Indeed, the applied models did not reveal any significant climatic effects on non-native species diversity. However, the results suggest that native species' γ diversity, which represents the total regional native species richness, was a significant predictor of a site's α diversity and the regional non-native γ diversity. While a positive increase in native γ diversity is unlikely to favor higher invasion rates, the positive relationship between native species γ diversity and non-native α and γ diversity is intriguing. This relationship may reflect (1) a higher identification bias, which positively affects non-native species identification as well, while it may also (2) be due to favorable environmental conditions that promoted higher detection rates, or (3) reflect general shifts in species richness in an already anthropogenically altered environment. Remarkably, our findings revealed that the γ:α diversity ratio of native species was larger than that of non-native species, implying that non-native species exhibited a more uniform distribution across the studied stretch of the Rhine river compared to native species, which is suggestive of the prevalent ecological profile of non-native species (Leprieur et al. 2008).
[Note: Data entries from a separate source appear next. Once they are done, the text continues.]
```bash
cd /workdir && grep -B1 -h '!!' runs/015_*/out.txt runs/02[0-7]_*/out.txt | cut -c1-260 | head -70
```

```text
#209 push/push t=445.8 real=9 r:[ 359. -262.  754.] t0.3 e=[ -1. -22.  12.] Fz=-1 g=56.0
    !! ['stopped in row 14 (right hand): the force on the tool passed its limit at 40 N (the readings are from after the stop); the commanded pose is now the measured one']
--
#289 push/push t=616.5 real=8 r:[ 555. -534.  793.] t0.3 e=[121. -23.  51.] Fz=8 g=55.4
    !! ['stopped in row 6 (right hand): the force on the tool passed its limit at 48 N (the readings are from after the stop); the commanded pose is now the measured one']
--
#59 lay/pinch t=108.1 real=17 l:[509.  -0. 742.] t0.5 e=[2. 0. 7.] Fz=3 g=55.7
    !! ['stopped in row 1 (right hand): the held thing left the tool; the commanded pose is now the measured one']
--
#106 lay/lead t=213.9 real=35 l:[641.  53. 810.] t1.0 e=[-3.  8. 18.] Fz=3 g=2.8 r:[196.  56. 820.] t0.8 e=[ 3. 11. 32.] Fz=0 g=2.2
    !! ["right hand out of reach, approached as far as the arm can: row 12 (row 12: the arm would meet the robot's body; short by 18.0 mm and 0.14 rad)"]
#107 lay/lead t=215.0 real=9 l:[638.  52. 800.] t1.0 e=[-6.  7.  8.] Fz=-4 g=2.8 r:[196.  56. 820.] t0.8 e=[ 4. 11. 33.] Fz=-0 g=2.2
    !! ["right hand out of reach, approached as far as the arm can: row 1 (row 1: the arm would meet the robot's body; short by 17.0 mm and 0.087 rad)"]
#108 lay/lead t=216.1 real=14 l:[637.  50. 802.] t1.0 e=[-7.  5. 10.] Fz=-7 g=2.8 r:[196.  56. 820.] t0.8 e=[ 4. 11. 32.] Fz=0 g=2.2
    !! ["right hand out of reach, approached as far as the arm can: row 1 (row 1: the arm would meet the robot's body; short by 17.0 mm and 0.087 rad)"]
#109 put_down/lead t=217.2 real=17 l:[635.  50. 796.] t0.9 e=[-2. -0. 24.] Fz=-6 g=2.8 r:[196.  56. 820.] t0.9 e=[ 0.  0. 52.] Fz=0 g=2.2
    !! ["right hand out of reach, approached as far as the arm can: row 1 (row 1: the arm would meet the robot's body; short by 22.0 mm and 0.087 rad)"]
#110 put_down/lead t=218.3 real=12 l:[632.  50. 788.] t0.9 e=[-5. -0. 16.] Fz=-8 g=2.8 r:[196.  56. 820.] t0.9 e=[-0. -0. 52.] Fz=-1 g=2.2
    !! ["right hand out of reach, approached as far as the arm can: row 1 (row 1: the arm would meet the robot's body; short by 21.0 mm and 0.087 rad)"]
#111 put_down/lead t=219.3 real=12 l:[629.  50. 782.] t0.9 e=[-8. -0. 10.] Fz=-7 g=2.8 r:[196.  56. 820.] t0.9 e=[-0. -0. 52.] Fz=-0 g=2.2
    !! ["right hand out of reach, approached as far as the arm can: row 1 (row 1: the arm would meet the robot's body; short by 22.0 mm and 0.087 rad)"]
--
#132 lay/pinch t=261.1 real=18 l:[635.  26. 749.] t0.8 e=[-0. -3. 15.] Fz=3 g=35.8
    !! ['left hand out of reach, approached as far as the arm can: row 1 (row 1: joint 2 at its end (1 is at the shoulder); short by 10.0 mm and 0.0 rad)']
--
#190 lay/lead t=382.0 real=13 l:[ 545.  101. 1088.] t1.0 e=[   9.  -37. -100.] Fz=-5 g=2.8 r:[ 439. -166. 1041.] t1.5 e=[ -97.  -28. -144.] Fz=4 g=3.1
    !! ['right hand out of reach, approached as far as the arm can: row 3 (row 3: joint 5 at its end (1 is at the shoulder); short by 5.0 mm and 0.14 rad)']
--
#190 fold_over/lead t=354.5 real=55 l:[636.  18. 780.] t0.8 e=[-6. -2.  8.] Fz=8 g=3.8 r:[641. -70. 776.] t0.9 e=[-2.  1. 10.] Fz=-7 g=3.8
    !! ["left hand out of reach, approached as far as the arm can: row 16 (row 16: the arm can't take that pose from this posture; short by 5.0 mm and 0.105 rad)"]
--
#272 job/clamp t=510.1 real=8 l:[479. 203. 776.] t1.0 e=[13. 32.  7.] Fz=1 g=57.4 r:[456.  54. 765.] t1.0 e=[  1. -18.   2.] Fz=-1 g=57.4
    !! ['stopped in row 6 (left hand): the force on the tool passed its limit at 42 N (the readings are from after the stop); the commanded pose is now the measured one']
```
Although only the change over time was found to be significant for β diversity, non-native α diversity was also predicted by an increasing distance to the outlet. The continuous invasion of non-native species from the Ponto Caspian region in the Rhine River since the opening of the Rhine-Main-Danube canal in 1992 may explain why the distance to the outlet reflects the ongoing downstream spread of non-native species. Hence, our results suggest that the effects of anthropogenic disturbance that caused severe degradation of habitats outweigh climatic effects (Vitousek et al. 1997; Hulme 2007), or that in an already highly anthropogenically altered system, climate effects are of lesser magnitude. This, once again, underlines the importance of restoration projects to revert ecosystems to their natural condition (Strayer et al. 2005; Sinclair et al. 2022).

Long-term biomonitoring data analysis has hence become a critical component of ecological science and should be considered by invasion scientists. Our findings suggest that 20 long-term monitoring sites along the Rhine River repeatedly monitored over the study period were sufficient to identify all non-native species, indicated by saturation curves having reached their respective asymptote. This highlights the significance of having a network of long-term monitoring sites with high spatio-temporal resolution, such as eLTER (Mirtl 2018). Interestingly, the native species accumulation curve reached its asymptote considerably later, possibly indicating better species-level identifications or the immigration of native species from the surrounding areas. The Rhine River is frequently used for shipping and likely serves as a steppingstone for the introduction of new alien species upstream (Leuven et al. 2009). Therefore, long-term biomonitoring throughout the entire Rhine River catchment could prove to be an effective way not only to identify non-native species introductions but also to mitigate their spread (Feld et al. 2011). Our results thus support the value of long-term biomonitoring in identifying non-native species.